As a matter of brief introduction, the Forest Service Handbook defines “danger tree” as “[a] standing tree that presents a hazard to people due to conditions such as deterioration of or damage to the root system, trunk, stem, or limbs or the direction or lean of the tree.” (Doc. 19-1 at 6 (Section 40.5).) A “high-priority danger tree hazard” is “a road or road segments where danger trees are determined to be highly likely to fail and where those failures would be highly likely to cause injuries.” (Id.} Notably, neither definition provides precise parameters for evaluation. Right out the gate then, this case is distinguishable from the recent Ninth Circuit decision regarding a tree-related death at a campground in Yosemite National Park. See Kim v. United States, 940 F.3d 484 (9th Cir. 2019). In Kim, the court held that once Park officials undertook to inspect trees in the campground (a discretionary action), they were required to evaluate the risk posed by those trees using a specific “Seven-Point” system (a non-discretionary action). Id. at 488. No such system exists here; rather, this case more closely tracks that of Lam v. United States, where the Ninth Circuit concluded that although the Army Corp's hazardous tree policies required inspections of its campgrounds, “there is no requirement, checklist, or criteria for how to conduct these inspections or what they should cover.” 979 F.3d 665, 679 (9th Cir. 2020). Thus, as argued by the government, the very “threshold identification of a ‘danger tree' or ‘high-priority danger tree hazard' involves the exercise of a Forest Service employee's judgment[.]” (Doc. 19 at 19.)
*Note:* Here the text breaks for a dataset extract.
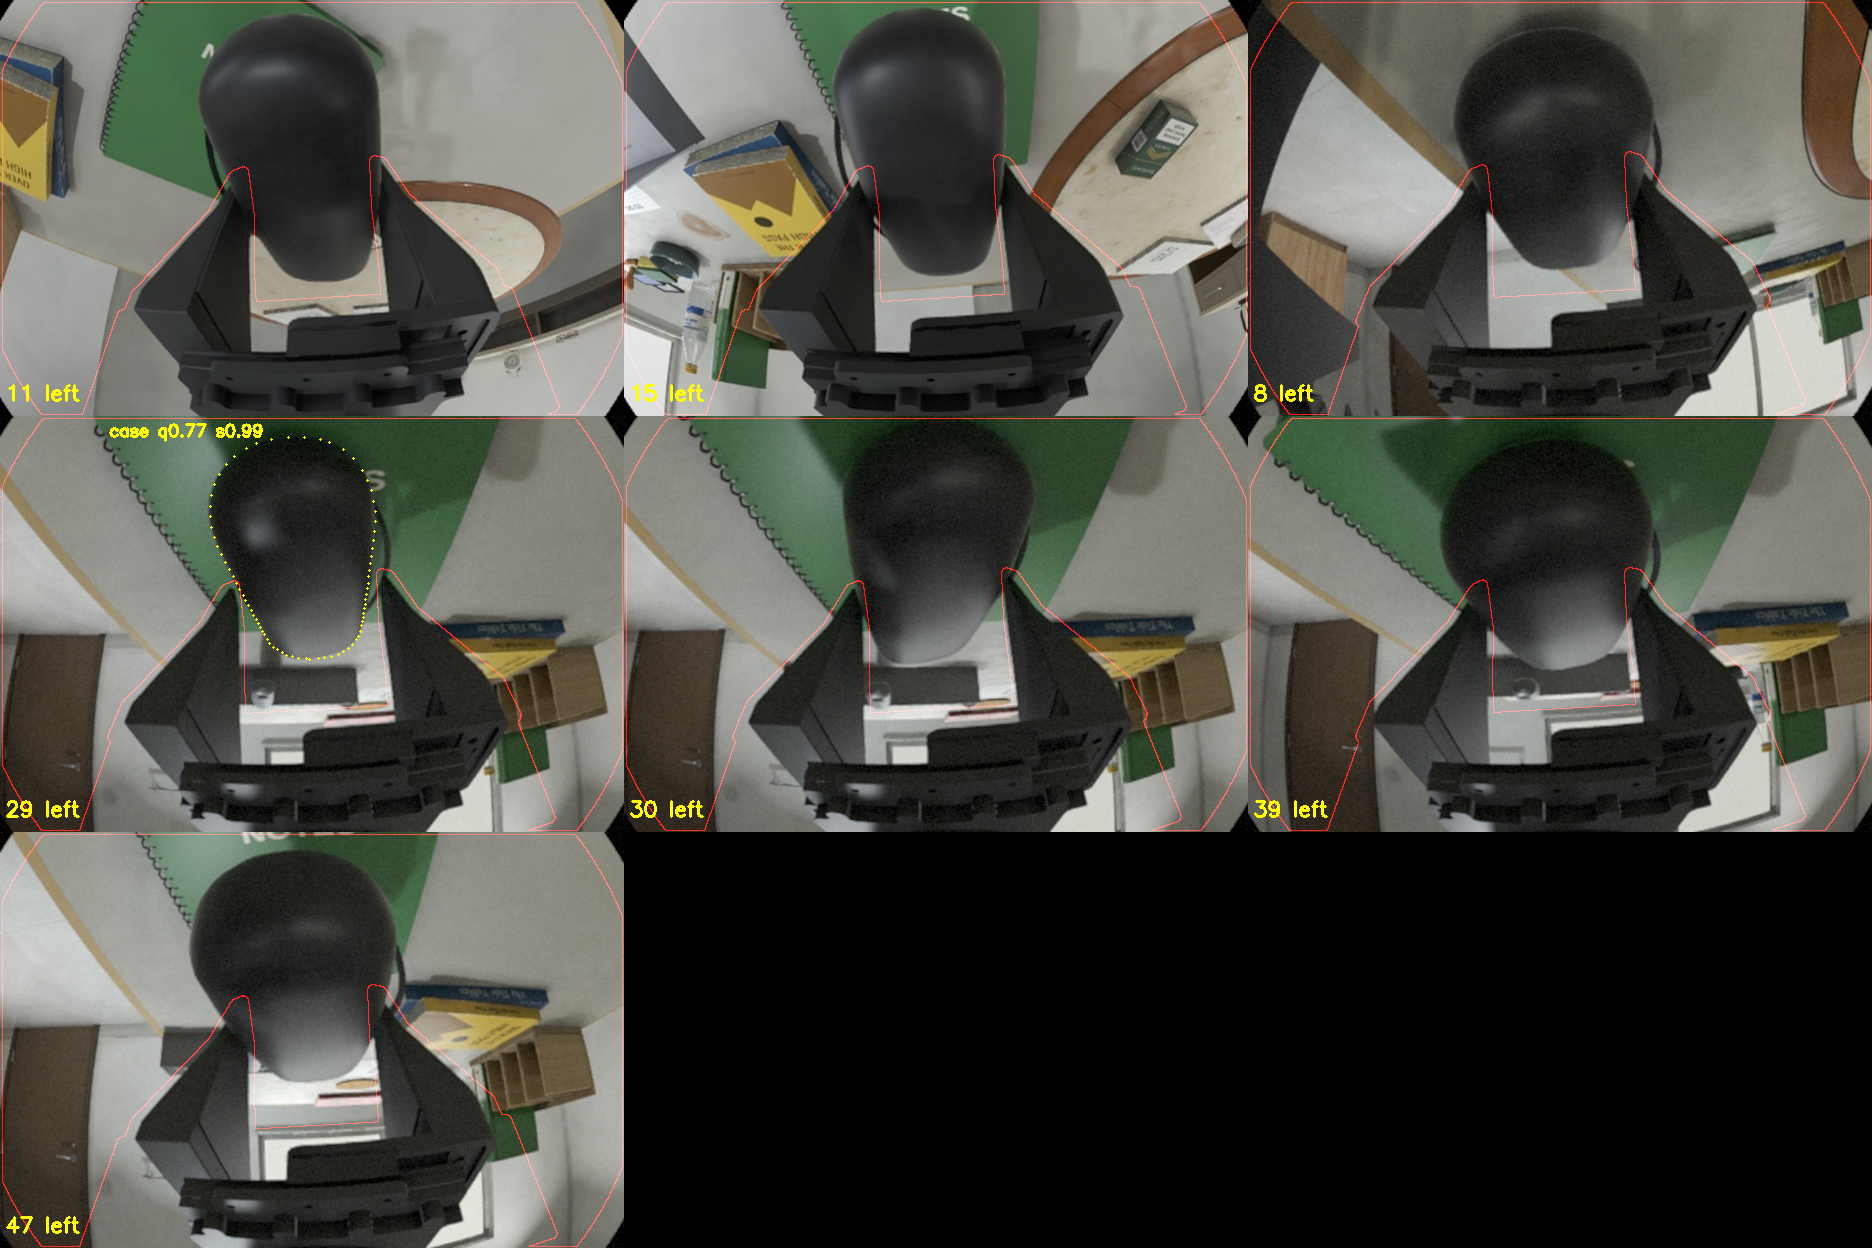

As it relates more specifically to Plaintiffs' argument, Section 41.6 provides:

Roadway Maintenance [National Forest System] roadways and roadsides for movement of traffic should be maintained commensurate with the operational maintenance level assigned to the road (ch 6).... Road maintenance includes mitigating danger tree hazards that threaten safe use of the forest transportation system.
(Doc. 19-1 at 7.) Plaintiffs argue that “[t]here is no evidence in the record of a [Forest Service] employee who made any decision regarding the hazard trees that fell and struck the Goulds' vehicle. In other words, there is no evidence that the [Forest Service] inspected these two dead trees and decide [sic] they were not hazardous or decided not to remove them.” (Doc. 24 at 15.) Plaintiffs further argue that the Forest Service has no discretion in mitigating hazard trees based on Section 41.7(2)(g), which provides:
Mitigation of danger tree hazards should always be included as part of an administrative unit's annual program of road maintenance work. In situations where mitigation of tree hazards significantly impact a unit's entire road maintenance program, include specific references to the resources needed for and committed to ongoing mitigation in the annual road maintenance plan (FSM 7732.11).
(Doc. 19-1 at 9.) Plaintiffs' argument misses the mark as to both policies.

As it relates to Section 41.6, the question is not whether a governmental actor exercised his or her discretion here, but rather whether the policy allows for the exercise of discretion. Lam, 979 F.3d at 678. To be sure, Section 41.6 provides a general requirement for the Forest Service to consider danger tree hazards in its road maintenance activities. The provision does not, however, “specify how to carry out these general requirements.” Id. at 679. Although Plaintiffs provide no further argument as to how Section 41.6 eliminates the government's discretion, the requirements of “operational maintenance level” and “threaten safe use” are discussed below.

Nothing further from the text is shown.